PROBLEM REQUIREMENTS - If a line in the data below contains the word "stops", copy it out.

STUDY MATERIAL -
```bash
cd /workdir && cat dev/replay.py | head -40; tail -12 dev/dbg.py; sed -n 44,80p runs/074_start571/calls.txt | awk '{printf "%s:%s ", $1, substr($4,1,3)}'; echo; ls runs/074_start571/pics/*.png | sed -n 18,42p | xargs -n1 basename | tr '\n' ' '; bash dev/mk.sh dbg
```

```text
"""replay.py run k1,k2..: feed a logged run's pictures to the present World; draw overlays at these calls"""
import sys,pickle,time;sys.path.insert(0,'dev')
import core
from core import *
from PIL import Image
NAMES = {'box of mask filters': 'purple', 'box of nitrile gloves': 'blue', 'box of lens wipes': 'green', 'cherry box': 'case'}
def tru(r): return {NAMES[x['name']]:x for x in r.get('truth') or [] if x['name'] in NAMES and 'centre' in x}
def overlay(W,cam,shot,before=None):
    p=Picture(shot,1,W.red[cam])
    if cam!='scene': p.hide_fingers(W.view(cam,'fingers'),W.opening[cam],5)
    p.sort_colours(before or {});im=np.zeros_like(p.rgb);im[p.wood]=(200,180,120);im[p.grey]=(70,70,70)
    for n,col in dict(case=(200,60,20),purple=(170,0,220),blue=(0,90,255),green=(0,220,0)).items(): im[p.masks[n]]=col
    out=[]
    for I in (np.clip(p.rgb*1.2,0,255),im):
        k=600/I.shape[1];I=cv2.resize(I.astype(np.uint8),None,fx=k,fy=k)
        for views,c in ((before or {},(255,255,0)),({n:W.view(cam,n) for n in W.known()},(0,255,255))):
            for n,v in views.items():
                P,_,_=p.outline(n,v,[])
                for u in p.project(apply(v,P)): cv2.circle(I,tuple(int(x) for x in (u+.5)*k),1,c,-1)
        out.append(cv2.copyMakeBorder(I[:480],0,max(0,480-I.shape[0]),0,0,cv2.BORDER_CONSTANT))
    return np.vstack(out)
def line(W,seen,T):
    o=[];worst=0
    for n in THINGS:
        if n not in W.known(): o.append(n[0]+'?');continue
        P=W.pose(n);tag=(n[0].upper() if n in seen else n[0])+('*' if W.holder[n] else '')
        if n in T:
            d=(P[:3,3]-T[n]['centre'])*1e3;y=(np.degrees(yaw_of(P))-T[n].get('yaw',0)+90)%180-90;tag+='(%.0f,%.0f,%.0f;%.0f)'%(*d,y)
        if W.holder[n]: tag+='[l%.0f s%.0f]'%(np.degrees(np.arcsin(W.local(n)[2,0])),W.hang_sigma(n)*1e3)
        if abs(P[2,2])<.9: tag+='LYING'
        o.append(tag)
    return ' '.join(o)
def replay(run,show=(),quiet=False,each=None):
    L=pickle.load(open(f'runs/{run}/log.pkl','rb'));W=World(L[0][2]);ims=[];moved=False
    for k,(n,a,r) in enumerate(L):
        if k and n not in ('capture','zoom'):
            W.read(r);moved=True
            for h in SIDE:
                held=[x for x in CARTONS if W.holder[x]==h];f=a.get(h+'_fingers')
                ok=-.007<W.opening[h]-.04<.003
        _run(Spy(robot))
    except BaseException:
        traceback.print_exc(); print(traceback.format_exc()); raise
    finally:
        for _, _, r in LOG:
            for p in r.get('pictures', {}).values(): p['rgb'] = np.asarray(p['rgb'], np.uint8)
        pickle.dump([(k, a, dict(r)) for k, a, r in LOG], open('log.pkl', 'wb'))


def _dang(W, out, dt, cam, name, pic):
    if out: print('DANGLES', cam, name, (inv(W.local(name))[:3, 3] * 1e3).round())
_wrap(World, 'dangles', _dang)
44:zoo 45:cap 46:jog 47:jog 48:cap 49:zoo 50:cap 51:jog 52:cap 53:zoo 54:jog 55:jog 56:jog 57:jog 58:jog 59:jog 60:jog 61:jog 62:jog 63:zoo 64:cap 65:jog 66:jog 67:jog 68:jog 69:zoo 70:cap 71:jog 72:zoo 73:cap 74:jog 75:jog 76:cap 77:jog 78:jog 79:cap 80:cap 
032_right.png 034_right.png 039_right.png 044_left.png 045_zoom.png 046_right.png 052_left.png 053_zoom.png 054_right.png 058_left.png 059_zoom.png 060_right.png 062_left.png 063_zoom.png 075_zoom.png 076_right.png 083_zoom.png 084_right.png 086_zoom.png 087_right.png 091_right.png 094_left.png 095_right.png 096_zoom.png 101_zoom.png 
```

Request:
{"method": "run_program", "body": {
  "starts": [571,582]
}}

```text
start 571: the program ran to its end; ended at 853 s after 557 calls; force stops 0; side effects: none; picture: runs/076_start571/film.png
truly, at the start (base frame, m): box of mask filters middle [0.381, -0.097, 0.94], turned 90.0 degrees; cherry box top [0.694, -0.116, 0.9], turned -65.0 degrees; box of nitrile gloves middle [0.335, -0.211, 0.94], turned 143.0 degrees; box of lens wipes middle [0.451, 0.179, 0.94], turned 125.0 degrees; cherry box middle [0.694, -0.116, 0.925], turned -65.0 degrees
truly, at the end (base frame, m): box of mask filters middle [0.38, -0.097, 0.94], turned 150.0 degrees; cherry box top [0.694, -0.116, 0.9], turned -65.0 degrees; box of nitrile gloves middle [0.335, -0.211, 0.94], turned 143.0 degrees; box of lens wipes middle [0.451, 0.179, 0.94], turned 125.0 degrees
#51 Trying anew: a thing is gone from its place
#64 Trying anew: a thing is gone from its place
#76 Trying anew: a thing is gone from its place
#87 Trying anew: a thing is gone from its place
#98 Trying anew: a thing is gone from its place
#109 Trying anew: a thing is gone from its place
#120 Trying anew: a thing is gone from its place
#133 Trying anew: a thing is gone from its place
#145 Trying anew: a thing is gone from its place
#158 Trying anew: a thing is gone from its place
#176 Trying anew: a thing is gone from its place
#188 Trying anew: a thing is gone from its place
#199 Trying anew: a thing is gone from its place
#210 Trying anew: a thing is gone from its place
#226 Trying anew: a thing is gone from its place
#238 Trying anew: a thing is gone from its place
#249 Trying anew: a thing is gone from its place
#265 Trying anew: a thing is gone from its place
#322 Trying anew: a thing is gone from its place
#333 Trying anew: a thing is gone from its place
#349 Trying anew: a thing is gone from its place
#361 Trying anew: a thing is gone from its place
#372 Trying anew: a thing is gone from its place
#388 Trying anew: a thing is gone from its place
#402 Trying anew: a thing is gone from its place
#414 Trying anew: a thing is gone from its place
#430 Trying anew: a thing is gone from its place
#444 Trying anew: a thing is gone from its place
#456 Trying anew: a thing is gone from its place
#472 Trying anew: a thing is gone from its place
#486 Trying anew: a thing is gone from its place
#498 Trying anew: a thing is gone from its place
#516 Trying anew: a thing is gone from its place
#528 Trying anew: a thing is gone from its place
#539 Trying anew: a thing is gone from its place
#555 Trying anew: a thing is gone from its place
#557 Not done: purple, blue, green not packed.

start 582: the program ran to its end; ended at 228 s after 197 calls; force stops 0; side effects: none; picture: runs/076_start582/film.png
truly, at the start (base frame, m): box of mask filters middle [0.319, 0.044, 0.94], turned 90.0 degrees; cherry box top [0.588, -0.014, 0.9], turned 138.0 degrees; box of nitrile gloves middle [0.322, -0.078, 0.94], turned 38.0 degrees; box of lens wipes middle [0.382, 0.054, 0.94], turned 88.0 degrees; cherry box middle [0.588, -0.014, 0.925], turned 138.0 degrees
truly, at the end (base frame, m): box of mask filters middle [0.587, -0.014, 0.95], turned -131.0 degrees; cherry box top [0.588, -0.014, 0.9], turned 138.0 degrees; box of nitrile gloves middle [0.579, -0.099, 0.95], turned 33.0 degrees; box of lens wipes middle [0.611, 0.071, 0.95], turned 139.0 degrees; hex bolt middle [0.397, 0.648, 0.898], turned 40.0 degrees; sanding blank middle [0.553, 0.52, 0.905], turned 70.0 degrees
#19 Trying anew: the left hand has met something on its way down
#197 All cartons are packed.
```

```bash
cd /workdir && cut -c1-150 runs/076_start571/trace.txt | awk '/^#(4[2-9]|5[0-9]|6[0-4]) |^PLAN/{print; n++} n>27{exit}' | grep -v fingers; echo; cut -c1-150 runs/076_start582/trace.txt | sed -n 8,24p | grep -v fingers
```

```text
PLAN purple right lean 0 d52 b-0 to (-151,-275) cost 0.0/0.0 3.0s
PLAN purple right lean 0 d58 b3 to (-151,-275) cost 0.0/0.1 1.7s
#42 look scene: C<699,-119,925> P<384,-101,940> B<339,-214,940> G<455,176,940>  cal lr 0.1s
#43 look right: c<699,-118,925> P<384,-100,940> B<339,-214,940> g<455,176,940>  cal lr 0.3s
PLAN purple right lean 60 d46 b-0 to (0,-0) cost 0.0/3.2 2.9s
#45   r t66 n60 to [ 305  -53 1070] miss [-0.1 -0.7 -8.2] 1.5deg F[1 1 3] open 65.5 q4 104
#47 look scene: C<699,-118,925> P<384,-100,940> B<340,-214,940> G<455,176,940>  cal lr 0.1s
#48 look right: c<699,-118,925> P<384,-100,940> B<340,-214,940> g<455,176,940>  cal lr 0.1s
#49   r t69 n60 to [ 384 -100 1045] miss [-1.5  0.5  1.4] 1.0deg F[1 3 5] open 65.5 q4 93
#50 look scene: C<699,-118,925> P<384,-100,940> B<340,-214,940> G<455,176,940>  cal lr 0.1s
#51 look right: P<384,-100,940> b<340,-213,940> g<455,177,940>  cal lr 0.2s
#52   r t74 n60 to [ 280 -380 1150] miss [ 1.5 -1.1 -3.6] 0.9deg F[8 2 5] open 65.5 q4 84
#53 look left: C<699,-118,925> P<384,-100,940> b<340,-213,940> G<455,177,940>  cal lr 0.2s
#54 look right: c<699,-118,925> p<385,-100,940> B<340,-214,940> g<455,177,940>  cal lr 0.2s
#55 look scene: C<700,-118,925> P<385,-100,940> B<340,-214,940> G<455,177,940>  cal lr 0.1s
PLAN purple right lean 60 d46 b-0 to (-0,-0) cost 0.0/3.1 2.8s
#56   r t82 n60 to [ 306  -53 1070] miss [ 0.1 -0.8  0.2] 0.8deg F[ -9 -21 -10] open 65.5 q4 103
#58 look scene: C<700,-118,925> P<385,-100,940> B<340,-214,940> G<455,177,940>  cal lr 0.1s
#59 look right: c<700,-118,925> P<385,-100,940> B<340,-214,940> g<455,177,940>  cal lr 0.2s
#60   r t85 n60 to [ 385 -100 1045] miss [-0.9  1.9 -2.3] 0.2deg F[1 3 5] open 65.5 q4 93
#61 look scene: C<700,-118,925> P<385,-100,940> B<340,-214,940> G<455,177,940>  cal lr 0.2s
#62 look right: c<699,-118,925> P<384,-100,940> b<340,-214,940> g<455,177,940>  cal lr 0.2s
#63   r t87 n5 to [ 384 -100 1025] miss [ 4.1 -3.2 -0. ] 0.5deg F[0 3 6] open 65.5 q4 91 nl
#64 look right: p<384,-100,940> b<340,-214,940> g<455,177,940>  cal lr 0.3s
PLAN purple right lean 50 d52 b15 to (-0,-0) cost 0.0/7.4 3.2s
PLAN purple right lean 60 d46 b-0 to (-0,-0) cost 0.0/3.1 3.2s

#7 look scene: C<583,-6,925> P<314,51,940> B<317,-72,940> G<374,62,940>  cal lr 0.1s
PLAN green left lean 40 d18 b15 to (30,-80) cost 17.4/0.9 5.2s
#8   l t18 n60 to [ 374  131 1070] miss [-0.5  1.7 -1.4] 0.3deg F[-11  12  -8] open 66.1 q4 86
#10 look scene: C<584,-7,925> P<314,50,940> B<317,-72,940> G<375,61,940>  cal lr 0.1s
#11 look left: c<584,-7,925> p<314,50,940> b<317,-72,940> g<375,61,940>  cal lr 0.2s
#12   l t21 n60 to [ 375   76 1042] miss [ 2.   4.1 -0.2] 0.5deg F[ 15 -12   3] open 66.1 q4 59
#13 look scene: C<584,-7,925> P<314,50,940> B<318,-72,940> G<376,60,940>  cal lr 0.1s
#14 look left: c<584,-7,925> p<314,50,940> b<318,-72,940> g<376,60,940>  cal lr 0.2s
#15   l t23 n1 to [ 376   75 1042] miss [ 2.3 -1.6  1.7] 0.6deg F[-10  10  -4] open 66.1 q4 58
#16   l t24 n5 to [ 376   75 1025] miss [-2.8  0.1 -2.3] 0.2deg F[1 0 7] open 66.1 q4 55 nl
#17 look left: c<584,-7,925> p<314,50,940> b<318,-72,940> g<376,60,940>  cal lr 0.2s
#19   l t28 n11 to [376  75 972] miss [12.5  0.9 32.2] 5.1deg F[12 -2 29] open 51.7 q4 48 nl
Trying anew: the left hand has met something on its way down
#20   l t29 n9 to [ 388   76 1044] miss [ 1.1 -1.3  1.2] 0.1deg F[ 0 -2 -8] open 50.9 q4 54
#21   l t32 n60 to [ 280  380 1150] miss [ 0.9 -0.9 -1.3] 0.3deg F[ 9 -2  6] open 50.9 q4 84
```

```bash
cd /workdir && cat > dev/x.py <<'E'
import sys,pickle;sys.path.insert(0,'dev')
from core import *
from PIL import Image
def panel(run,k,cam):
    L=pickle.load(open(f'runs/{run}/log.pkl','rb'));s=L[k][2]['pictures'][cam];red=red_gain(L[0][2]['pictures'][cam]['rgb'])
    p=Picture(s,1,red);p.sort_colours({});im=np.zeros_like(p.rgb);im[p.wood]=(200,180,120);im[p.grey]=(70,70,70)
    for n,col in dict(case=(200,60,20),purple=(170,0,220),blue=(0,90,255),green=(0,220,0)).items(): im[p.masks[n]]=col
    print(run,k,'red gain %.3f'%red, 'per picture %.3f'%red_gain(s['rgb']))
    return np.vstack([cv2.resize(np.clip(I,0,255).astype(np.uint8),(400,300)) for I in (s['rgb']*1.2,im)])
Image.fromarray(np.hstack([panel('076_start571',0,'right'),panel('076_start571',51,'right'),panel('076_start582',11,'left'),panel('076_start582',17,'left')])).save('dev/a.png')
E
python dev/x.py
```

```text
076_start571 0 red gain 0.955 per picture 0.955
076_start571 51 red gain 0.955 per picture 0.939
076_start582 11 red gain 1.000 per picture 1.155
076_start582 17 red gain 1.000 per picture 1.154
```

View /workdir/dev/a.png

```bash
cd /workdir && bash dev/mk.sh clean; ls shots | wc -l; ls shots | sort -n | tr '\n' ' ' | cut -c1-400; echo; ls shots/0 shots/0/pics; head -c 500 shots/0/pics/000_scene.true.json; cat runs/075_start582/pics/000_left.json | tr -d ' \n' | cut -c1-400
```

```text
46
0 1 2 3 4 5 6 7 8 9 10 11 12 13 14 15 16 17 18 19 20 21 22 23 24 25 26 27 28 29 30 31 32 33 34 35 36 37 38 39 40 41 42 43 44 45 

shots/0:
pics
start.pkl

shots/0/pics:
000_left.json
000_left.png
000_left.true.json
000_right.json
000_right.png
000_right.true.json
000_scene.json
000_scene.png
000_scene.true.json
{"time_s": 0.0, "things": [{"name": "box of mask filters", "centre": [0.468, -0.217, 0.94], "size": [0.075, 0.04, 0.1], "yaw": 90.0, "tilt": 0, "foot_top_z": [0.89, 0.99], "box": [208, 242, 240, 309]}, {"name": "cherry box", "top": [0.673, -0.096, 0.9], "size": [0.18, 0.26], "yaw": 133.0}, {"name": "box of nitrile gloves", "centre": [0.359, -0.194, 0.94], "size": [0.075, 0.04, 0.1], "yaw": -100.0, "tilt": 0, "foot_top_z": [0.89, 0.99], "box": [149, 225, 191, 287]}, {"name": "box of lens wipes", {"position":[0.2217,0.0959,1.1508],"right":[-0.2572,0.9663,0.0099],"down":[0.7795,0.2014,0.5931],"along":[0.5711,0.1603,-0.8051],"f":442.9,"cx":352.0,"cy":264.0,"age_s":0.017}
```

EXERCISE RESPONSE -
start 571: the program ran to its end; ended at 853 s after 557 calls; force stops 0; side effects: none; picture: runs/076_start571/film.png
start 582: the program ran to its end; ended at 228 s after 197 calls; force stops 0; side effects: none; picture: runs/076_start582/film.png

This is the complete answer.